Certes, il ne s’agit pas d’une réalité nouvelle: les récits de viol de guerre parsèment l’Histoire, de l’Antiquité à la Seconde Guerre mondiale. Mais dans les conflits contemporains, la pratique semble «réactivée». La visibilité des horreurs sexuelles perpétrées pendant les conflits, souvent ethniques, s’accroît, notamment grâce à la justice internationale qui condamne ces sévices. Sans chiffres certains, les récits des traumatismes sexuels subis pendant les guerres sont de plus en plus nombreux.

Bosnie: le viol devient un «crime contre l’humanité»

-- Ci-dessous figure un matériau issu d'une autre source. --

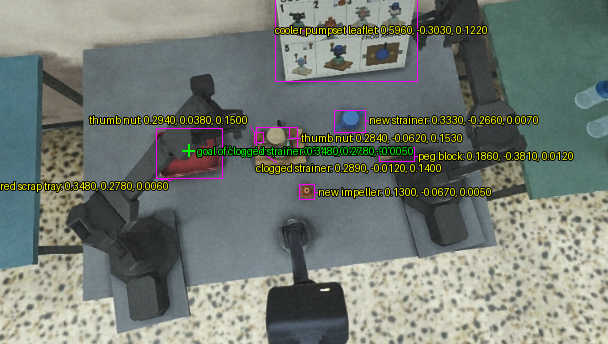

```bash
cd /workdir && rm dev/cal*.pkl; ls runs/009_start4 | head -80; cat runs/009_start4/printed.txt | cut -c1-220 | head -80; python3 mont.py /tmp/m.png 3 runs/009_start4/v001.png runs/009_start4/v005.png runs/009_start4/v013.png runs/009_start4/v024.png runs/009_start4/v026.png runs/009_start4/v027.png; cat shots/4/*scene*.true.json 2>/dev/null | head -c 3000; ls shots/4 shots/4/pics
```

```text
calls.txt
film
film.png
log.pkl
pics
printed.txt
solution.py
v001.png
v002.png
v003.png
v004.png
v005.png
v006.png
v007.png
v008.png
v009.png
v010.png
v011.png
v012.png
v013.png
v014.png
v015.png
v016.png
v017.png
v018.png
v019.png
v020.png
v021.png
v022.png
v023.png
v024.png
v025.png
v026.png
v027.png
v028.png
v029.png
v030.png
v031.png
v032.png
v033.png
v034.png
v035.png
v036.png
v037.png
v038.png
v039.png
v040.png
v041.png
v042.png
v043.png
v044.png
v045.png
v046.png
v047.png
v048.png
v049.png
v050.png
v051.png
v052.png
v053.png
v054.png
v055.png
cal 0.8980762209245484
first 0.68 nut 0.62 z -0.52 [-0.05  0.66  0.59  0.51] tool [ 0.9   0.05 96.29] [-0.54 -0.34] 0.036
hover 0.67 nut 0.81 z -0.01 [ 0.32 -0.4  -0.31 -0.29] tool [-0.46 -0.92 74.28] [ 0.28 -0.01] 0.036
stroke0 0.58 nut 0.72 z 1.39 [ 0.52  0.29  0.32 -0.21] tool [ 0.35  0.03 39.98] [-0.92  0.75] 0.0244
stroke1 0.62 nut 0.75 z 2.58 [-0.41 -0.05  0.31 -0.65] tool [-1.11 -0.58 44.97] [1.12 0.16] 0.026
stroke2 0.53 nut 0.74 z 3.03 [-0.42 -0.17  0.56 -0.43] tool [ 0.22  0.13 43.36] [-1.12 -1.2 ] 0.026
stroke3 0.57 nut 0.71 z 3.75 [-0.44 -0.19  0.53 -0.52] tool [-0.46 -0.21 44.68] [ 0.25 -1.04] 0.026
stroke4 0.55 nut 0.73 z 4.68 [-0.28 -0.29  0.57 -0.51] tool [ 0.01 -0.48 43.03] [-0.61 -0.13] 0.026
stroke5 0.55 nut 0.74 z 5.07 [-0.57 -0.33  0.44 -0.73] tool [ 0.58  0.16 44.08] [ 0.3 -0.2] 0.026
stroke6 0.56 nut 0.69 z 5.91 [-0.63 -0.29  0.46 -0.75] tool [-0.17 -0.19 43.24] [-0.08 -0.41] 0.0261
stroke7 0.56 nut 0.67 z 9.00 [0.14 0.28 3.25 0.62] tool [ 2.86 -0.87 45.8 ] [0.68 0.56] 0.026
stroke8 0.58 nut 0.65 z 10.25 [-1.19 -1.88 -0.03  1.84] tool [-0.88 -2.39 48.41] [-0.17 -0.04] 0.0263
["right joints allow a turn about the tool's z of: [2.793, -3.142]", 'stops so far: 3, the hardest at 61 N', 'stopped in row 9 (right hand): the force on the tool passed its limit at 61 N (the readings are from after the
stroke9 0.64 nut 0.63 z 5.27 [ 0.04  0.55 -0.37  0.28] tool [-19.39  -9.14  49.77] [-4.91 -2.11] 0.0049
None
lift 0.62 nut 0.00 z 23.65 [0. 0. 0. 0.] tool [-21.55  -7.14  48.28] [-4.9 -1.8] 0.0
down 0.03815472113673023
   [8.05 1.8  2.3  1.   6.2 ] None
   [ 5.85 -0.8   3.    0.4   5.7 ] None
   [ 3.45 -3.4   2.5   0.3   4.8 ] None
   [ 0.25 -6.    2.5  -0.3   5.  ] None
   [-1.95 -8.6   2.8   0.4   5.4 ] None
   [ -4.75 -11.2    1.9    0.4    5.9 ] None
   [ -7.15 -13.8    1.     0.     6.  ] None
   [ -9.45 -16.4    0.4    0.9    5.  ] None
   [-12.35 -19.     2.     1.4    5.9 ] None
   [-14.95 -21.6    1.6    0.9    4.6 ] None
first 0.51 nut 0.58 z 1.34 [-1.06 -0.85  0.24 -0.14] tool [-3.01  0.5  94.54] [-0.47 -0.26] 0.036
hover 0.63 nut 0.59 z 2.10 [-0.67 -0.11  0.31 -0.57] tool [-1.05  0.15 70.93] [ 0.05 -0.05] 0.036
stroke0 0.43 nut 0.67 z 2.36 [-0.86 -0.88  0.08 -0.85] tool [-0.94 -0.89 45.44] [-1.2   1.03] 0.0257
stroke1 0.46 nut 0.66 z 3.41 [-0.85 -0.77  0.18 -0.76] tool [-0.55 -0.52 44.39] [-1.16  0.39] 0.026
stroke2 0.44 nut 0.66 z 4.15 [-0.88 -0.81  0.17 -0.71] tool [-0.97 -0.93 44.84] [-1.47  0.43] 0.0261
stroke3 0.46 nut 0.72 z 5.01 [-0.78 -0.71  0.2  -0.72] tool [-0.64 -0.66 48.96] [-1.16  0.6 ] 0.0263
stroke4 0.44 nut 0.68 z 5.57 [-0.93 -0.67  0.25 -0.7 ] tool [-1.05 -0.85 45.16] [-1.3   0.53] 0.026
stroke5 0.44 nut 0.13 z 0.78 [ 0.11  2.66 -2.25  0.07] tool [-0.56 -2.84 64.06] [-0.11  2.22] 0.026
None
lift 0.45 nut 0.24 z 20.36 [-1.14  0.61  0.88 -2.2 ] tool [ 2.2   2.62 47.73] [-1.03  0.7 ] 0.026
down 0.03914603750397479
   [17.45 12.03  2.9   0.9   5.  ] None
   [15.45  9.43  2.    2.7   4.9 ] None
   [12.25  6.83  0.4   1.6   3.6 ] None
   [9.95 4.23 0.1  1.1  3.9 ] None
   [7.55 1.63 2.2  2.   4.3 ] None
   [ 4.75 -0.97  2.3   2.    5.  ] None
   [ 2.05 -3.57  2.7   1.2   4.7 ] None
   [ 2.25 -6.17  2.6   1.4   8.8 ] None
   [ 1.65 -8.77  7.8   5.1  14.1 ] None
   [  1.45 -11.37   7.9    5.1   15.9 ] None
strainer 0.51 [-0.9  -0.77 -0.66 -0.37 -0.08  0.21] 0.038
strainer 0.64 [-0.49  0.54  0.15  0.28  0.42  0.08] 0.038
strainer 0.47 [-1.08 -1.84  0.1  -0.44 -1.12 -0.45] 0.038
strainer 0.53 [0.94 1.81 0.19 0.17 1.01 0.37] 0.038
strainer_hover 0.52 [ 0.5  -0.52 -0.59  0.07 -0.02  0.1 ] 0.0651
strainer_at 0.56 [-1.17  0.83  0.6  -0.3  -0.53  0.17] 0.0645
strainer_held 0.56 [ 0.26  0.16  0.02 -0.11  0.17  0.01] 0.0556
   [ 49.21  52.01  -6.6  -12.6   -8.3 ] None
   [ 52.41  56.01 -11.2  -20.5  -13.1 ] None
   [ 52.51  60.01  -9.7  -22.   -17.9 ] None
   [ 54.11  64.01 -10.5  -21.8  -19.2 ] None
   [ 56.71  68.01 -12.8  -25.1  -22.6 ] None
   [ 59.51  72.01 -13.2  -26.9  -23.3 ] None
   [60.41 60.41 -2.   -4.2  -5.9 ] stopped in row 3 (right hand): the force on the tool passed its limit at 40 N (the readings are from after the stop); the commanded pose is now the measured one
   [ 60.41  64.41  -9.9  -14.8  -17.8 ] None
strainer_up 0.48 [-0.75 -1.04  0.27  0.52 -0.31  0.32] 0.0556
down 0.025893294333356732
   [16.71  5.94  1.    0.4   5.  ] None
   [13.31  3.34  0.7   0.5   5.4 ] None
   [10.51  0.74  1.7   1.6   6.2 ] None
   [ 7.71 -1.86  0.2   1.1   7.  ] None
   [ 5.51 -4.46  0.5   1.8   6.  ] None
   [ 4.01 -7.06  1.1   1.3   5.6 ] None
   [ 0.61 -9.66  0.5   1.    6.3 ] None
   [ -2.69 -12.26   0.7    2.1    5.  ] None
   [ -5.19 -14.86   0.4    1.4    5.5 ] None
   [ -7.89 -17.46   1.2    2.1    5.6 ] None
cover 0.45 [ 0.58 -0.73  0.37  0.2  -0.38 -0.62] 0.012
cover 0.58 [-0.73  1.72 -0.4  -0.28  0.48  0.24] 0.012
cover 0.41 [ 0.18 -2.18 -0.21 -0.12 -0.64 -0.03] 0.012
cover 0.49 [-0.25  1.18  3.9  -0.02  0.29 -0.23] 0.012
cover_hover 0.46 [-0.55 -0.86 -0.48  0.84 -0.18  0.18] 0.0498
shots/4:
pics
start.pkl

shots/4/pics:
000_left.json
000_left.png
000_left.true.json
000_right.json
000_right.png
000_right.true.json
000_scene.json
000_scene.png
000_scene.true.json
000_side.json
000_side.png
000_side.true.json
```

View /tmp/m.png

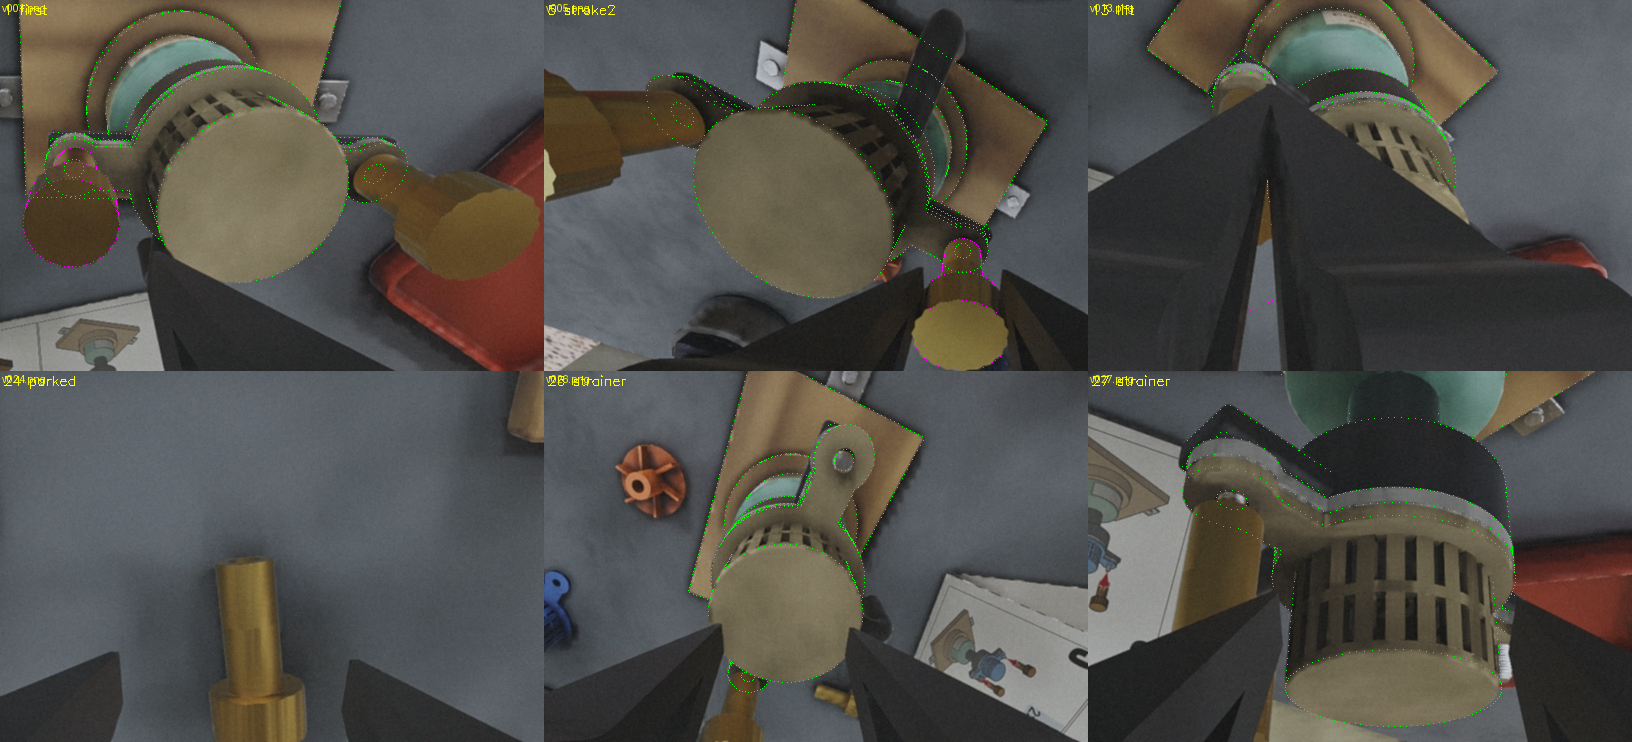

Le «viol de masses» est une «découverte» de la guerre en ex-Yougoslavie. C’est le conflit bosniaque (1992-1995) qui met en avant la pratique des violences sexuelles comme un instrument de nettoyage ethnique: on estime que plus de 20.000 personnes ont subi ce type de sévice pendant les affrontements, surtout des Bosniaques violées par des Serbes (bien que des Croates aient également été violées).

Cette guerre marque le début de la judiciarisation du «viol systématique», notamment dans des «camps de viol» tenus par les soldats. Le Tribunal pénal international pour l’ex-Yougoslavie parle pour la première fois de «torture» et de «crime contre l’Humanité», à l’issue d’un procès contre trois militaires serbes en 2001. Ceux-ci avaient abusé de manière répétée plusieurs jeunes bosniaques musulmanes séquestrées. Face à l’accusation, l’un des trois violeurs s’était défendu en disant qu’il «aurait pu les tuer».

Ce que reconnaît le TPIY en les condamnant, c’est que le viol contribue au massacre. L’agression sexuelle terrorise la population, mais elle «mélange» aussi les sangs. C’est une manière de dire à la femme violée «il y a du sang serbe en toi, tes enfants seront serbes», explique Isabelle Lasserre, correspondante de guerre pour Le Figaro pendant le conflit.

Arme de la terreur, le viol a également servi à vider les villages que les Serbes cherchaient à occuper. Isabelle Lasserre raconte avoir recueilli des témoignages d’hommes forcés par les soldats à violer leurs voisines, pistolet sur la tempe: la seule réponse à ce type de torture est la fuite. Les ethnies,  dispersées, disparaissent petit à petit.

Rwanda: le viol est inclu dans la définition de «génocide» (1994)

  • Entre 250.000 et 500.000 viols.
  • 70% des femmes violées auraient contracté le sida.

Pendant le génocide au Rwanda, le viol est «la règle générale, son absence, l’exception», selon le rapporteur spécial de l’ONU René Degni-Ségui. Le nombre de femmes violées n’est pas certain: les différentes associations d’aide humanitaire comptent entre 250.000 et 500.000 victimes, surtout Tutsies.

Peu avant la généralisation des violences, les journaux contrôlés par les Hutu avaient diffusé des dessins de femmes Tutsies couchant avec les hommes des forces d’intervention pacifistes belges, considérés comme des alliés du Front Patriotique de Paul Kagame. On ne peut pas en conclure un appel au viol des Tutsies par les médias, mais certainement une première humiliation de celles qui seraient agressées systématiquement pendant le génocide rwandais, rapporte The Economist.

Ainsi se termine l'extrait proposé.